Au matin du 24 mars, la ville d’Idlib avait rendez-vous avec la plus violente attaque depuis le déclenchement des événements en Syrie, dans le cadre de la bataille de « la libération d’Idlib », comme l’ont appelée les combattants de l’organisation d’Al-Qaïda au Levant – Jabhat Al-Nosra, ainsi que ses alliés. Seize factions armées se sont rassemblées sous la bannière de « l’armée de la Conquête » (Jaych Al-Fath), emmenée par Al-Qaïda.

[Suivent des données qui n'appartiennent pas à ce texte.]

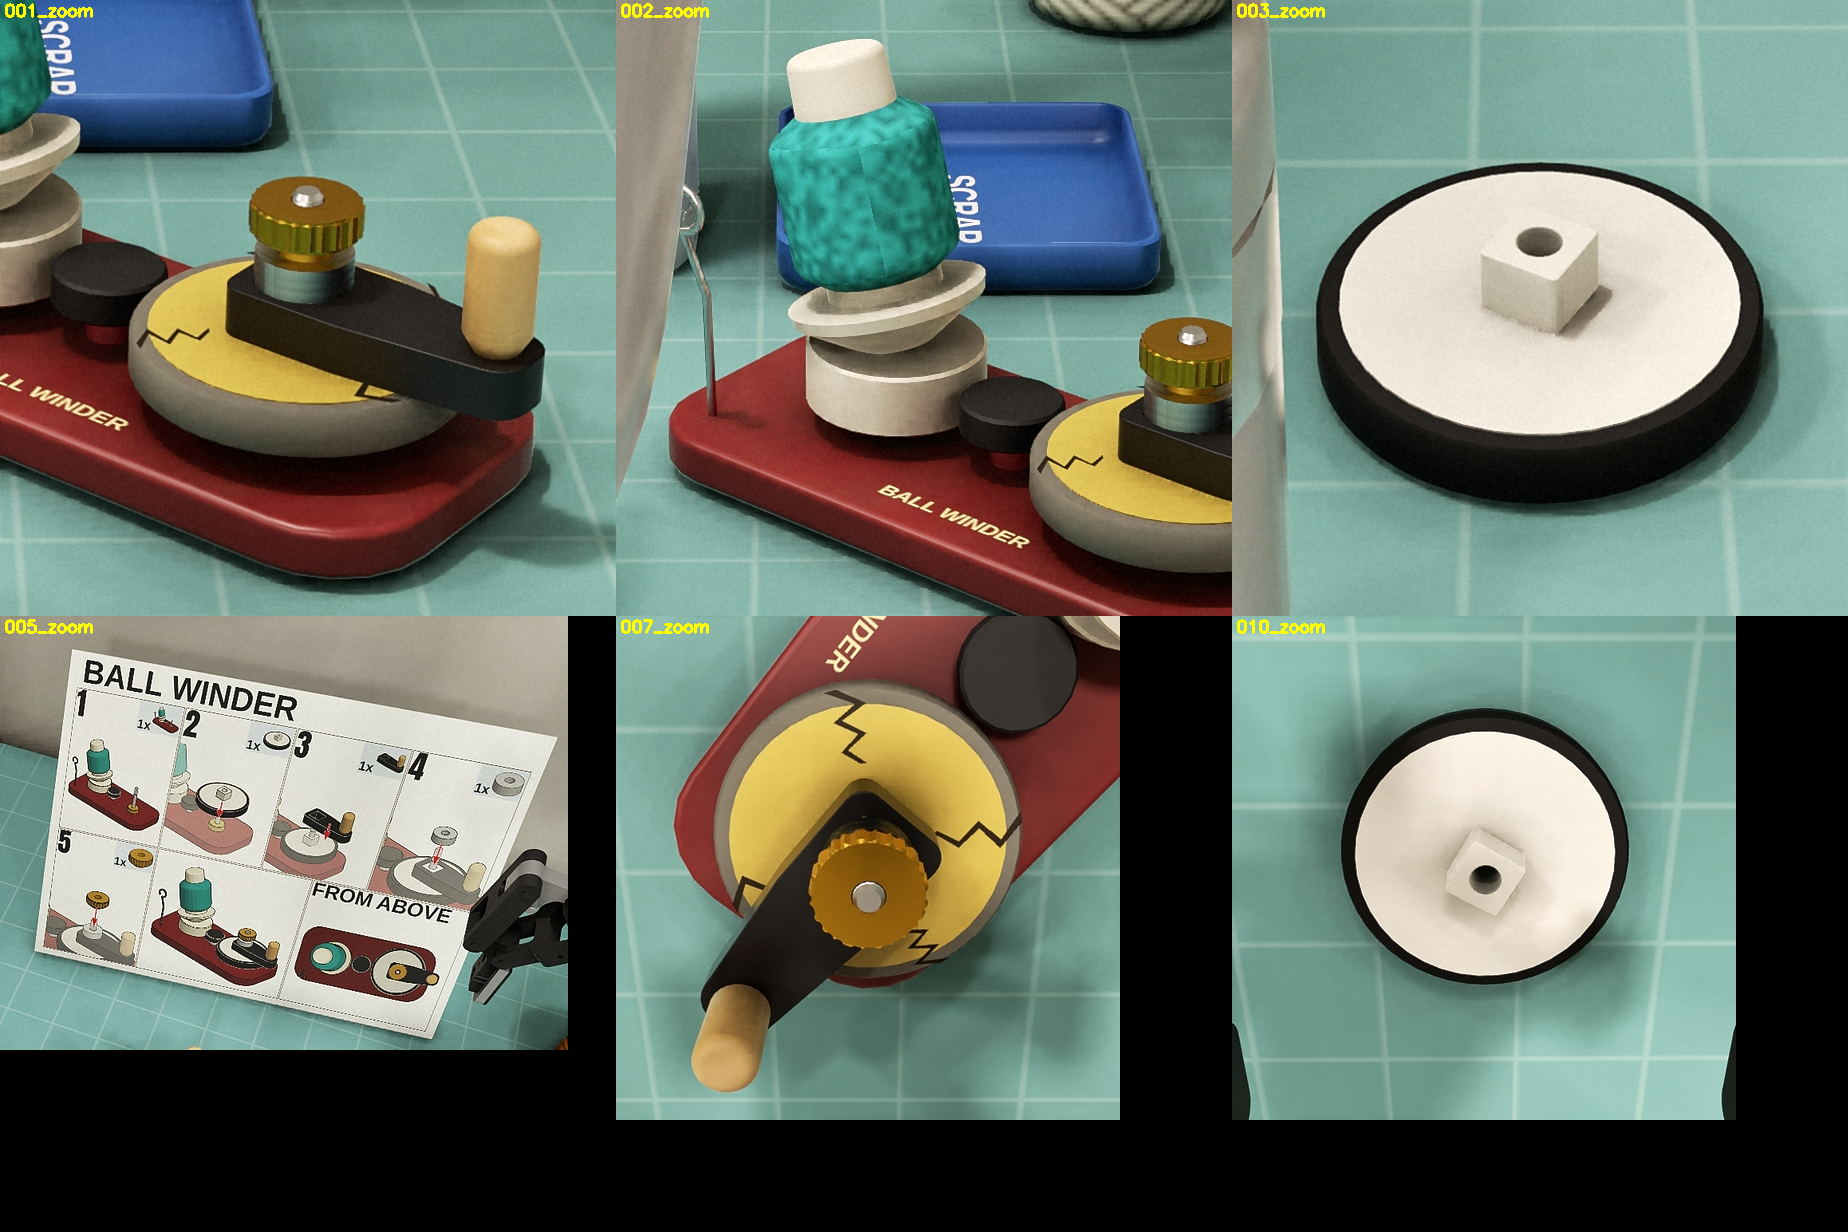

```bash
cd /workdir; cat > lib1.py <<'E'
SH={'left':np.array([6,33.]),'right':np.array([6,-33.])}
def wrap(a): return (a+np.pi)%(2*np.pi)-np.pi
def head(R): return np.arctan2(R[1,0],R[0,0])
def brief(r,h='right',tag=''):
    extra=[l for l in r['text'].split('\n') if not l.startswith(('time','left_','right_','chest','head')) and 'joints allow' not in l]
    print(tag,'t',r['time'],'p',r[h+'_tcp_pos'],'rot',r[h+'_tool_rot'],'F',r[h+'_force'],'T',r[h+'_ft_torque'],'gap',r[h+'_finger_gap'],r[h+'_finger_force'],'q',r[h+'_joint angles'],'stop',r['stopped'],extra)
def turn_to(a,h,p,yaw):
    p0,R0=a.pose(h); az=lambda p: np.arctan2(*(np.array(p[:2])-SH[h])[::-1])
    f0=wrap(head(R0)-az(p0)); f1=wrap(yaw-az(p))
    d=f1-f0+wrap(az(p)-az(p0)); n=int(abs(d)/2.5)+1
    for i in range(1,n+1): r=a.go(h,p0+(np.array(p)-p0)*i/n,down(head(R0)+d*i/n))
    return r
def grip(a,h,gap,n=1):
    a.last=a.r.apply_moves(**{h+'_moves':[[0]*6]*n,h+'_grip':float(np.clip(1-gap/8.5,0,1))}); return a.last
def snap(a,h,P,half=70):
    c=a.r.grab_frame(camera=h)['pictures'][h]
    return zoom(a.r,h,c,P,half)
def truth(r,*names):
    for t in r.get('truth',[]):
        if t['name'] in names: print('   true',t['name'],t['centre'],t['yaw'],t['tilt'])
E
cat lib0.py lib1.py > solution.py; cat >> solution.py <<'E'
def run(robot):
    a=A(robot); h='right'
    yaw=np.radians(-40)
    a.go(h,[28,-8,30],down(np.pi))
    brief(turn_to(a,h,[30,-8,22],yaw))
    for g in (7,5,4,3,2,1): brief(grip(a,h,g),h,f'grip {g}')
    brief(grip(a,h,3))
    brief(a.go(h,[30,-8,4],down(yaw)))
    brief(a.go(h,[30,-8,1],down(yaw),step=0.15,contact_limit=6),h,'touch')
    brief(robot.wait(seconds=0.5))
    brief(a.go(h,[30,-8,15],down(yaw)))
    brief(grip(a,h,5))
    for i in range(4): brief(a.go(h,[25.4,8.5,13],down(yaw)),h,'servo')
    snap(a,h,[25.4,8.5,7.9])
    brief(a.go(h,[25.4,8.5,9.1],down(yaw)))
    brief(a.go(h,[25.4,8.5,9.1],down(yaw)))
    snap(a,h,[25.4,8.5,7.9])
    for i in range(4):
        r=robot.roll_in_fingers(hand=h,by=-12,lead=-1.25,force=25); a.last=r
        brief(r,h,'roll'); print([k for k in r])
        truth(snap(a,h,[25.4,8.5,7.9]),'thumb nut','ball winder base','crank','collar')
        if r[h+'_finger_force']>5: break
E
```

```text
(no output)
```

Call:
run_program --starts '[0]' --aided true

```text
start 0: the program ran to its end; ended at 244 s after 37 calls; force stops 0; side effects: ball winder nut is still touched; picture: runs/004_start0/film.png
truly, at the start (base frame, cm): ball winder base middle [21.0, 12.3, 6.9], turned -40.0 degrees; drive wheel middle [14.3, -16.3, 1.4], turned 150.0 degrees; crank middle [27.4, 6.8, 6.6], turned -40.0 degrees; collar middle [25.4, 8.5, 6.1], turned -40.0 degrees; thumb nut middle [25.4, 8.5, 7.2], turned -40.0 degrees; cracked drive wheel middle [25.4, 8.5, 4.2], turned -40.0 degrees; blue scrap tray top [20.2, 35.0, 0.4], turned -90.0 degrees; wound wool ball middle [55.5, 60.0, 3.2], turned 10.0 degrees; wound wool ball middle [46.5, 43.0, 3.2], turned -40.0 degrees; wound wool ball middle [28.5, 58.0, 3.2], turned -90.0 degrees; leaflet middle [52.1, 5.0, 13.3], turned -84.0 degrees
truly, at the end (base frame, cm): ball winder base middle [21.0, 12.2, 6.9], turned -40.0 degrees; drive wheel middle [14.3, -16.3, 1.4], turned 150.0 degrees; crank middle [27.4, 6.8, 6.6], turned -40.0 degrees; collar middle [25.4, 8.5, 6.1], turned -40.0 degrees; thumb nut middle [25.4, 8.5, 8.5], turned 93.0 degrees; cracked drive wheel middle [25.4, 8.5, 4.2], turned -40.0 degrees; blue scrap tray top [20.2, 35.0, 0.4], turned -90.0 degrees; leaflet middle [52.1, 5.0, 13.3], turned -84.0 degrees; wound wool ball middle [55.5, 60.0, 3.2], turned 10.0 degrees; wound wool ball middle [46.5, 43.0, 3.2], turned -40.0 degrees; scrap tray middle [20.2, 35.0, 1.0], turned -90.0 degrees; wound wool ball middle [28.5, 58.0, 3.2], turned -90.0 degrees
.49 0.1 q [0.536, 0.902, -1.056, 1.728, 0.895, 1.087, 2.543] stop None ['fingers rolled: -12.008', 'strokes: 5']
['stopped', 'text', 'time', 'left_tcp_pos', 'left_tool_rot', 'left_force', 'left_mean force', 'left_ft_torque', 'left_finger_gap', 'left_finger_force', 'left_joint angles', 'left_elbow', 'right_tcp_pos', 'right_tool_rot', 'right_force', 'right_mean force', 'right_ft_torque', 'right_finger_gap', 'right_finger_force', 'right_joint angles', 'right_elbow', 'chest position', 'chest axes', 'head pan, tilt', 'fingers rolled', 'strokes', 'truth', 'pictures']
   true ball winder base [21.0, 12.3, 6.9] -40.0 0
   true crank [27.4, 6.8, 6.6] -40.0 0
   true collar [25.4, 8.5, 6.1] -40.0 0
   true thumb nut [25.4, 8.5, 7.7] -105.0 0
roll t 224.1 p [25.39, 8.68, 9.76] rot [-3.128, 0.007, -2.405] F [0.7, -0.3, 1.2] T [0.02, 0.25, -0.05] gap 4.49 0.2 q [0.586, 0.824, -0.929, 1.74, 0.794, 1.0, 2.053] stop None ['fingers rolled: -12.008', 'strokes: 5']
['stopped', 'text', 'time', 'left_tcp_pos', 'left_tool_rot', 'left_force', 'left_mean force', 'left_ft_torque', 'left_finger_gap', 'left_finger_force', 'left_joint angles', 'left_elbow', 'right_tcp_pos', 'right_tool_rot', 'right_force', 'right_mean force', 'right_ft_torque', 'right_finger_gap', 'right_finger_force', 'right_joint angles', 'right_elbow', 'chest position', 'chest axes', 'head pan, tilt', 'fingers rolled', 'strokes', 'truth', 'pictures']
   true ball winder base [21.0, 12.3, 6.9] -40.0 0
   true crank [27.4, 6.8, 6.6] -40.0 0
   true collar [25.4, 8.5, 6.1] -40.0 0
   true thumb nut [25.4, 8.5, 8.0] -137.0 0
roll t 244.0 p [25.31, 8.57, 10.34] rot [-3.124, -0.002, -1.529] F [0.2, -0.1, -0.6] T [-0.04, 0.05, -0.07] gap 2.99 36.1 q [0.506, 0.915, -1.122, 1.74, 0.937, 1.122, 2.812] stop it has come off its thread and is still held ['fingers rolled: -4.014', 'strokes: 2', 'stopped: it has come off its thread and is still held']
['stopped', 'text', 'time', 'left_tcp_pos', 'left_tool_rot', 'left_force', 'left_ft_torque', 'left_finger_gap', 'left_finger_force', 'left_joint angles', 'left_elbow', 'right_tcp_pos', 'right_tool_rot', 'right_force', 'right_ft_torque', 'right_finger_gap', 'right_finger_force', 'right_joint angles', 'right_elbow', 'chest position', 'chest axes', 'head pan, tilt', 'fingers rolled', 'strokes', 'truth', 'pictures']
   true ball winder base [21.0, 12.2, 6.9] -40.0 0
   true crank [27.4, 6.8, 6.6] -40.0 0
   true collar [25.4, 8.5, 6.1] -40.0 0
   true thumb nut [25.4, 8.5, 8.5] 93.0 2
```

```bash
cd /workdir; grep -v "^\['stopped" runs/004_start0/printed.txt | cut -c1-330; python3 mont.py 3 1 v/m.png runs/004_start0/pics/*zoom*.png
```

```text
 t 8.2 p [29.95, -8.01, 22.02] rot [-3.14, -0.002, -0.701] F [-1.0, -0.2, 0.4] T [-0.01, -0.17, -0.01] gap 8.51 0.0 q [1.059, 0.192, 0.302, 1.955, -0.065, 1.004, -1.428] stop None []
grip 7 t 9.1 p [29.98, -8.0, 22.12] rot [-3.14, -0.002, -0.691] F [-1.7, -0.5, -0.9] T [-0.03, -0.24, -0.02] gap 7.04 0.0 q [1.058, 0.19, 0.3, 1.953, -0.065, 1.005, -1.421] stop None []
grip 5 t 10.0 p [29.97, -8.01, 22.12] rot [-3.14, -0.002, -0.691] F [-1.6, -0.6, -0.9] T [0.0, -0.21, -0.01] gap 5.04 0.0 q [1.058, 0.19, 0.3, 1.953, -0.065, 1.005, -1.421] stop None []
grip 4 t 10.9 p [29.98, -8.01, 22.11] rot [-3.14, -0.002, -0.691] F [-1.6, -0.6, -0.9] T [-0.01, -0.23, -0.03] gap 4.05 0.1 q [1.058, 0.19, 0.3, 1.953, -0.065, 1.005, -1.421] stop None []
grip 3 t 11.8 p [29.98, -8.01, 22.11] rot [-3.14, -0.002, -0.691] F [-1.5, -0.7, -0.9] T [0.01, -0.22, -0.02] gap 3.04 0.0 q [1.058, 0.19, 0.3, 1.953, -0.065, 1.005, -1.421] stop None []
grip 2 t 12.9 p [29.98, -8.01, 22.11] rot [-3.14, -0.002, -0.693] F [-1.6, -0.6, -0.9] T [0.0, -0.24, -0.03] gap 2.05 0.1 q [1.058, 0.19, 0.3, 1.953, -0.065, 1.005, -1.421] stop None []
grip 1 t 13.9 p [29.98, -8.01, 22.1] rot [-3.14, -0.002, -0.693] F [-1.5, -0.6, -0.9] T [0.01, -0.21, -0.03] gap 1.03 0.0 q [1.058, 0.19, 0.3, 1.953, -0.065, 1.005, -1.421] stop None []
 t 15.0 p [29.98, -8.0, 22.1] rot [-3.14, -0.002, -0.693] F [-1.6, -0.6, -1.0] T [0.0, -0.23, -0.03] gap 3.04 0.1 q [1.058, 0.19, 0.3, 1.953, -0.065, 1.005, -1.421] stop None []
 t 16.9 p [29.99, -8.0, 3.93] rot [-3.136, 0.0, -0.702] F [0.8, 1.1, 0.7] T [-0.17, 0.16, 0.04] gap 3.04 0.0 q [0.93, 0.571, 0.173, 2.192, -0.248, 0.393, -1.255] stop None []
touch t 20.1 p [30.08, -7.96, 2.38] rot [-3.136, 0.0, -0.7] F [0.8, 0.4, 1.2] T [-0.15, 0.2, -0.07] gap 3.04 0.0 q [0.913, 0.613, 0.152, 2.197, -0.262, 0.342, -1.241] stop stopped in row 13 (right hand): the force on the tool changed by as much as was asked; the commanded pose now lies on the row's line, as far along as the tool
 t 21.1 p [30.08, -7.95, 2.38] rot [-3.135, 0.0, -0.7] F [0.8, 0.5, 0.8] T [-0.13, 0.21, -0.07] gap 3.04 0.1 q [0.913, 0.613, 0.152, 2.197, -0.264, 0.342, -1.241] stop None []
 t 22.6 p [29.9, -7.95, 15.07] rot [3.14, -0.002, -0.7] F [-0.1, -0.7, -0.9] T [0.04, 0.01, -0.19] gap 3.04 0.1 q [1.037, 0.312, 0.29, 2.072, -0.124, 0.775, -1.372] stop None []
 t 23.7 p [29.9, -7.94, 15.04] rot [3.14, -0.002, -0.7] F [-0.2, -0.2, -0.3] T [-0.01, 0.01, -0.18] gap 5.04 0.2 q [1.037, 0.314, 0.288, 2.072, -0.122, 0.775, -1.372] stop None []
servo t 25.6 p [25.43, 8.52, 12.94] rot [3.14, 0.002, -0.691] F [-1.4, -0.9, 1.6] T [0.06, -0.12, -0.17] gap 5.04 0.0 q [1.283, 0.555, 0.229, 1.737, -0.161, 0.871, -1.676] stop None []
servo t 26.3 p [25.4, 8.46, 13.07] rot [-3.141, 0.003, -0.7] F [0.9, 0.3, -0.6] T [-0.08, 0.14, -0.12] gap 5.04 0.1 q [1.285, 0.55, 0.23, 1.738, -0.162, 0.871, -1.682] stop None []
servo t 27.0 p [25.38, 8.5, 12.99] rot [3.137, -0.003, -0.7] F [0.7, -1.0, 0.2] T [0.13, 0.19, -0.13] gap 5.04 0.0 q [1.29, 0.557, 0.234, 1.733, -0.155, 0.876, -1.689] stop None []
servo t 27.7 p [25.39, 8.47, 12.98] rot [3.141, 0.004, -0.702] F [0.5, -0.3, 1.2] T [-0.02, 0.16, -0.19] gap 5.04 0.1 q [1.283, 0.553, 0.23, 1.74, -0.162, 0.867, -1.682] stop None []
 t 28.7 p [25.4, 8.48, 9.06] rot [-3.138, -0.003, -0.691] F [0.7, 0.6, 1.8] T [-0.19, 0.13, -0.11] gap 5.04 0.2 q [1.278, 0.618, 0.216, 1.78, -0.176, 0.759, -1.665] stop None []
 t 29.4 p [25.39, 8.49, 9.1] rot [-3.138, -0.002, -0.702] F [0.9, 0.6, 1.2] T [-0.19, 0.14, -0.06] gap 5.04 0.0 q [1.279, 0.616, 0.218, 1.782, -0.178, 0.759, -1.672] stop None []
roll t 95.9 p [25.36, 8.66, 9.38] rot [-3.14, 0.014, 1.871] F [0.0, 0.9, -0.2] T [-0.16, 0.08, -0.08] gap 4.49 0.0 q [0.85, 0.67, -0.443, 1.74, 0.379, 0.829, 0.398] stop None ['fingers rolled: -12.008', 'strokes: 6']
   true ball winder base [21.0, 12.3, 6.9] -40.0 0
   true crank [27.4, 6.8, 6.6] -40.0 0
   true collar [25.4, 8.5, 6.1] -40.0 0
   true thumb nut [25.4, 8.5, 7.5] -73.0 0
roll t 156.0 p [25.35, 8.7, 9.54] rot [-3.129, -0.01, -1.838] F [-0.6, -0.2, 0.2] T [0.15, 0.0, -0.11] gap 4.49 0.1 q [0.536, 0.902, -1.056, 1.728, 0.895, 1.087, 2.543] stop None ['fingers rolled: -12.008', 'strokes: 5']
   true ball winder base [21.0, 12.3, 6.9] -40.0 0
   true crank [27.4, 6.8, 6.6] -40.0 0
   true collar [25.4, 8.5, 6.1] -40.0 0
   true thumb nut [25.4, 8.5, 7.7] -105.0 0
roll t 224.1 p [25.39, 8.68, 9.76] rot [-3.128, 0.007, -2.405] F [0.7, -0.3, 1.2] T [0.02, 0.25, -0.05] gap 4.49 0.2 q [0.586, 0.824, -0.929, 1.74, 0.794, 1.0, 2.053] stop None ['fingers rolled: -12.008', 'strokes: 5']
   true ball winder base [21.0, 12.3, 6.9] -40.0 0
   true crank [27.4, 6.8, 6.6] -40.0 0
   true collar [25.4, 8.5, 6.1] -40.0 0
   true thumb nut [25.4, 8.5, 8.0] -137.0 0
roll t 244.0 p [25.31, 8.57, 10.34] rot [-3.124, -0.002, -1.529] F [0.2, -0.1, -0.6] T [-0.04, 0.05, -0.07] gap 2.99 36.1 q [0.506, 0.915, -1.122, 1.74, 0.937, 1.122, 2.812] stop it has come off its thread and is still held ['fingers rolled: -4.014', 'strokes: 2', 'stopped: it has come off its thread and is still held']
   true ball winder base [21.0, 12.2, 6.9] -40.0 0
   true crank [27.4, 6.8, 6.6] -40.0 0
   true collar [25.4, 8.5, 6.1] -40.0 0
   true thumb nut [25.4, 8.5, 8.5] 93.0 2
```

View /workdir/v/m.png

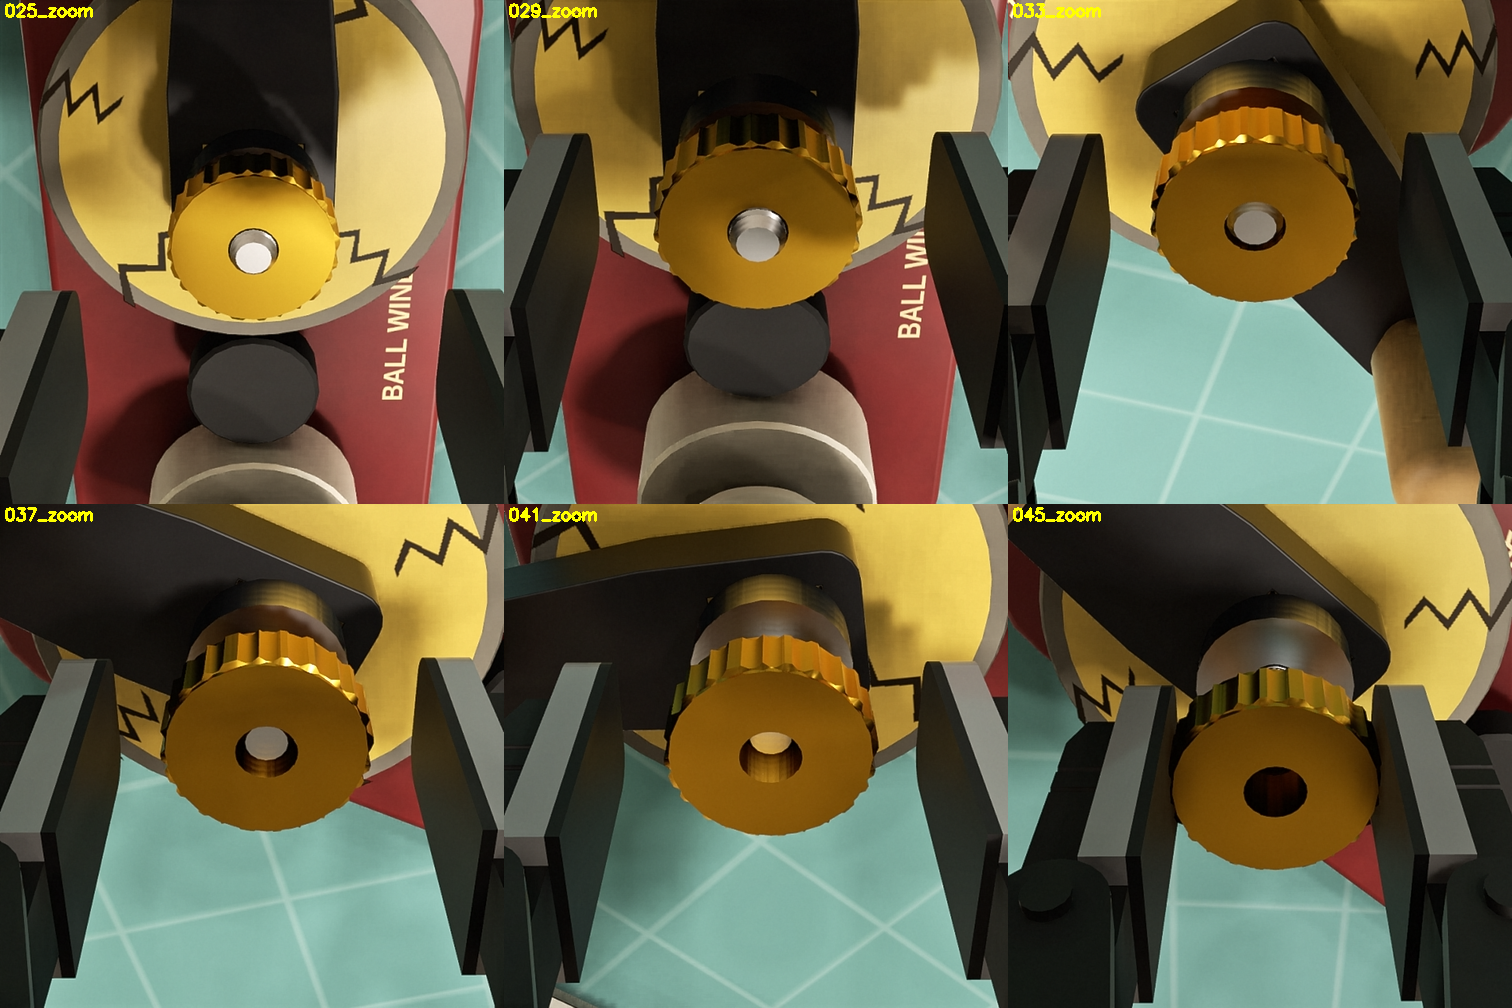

L’attaque a été précédée par un bombardement de roquettes qui a duré plusieurs jours, tuant et blessant des dizaines de civils, et déclenchant un incendie dans une usine de couture dans laquelle certains rebelles sont parvenus à s’infiltrer.

Les premières heures de la bataille ont vu une attaque se dérouler à l’ouest de la ville, au barrage d’Al-Konserwah, et qui a fait l’objet de plus de 300 roquettes et missiles. La bataille a duré des heures aux alentours du barrage, contraignant son chef à prendre la décision d’un retrait en direction du rond-point Kaziet Al-Fellahin, afin d’éviter davantage de victimes dans ses rangs.

Quelques temps après le retrait du barrage d’Al-Konserwah, le son d’une explosion a retenti dans la ville, provenant d’une voiture piégée qui a visé le barrage de Aïn Cheib, sur la Corniche, coutant la vie à 3 soldats et en blessant plusieurs autres. L’explosion a été suivie par de violents affrontements, lors desquels les soldats du barrage se sont vus contraints là-aussi de reculer en direction des immeubles faisant face à la Corniche, et qui sont proches de la rue Tlatin, alors que des kamikazes se faisaient exploser dans le même temps sur le lieu des affrontements, au nord-est de la ville, sans causer de pertes humaines dans les rangs des membres de la protection civile.

Les rebelles ont réalisé, au premier jour de l’attaque, une progression aux alentours de la ville, sans pouvoir toutefois s’y infiltrer, tout en continuant à attaquer à l’aide de roquettes, de missiles et de cartouches explosives, jusqu’à que le combats baissent en intensité avec l’arrivée de la nuit, avant de reprendre aux premières heures du jour.

Le deuxième jour fut plus violent encore, après que les rebelles ont attaqué toutes les positions militaires en un seul moment. L’on estime le nombre de rebelles participant à la bataille à environ 10 000 personnes – selon les observateurs-, en provenance de toutes les factions, aidées de dizaines d’engins lourds.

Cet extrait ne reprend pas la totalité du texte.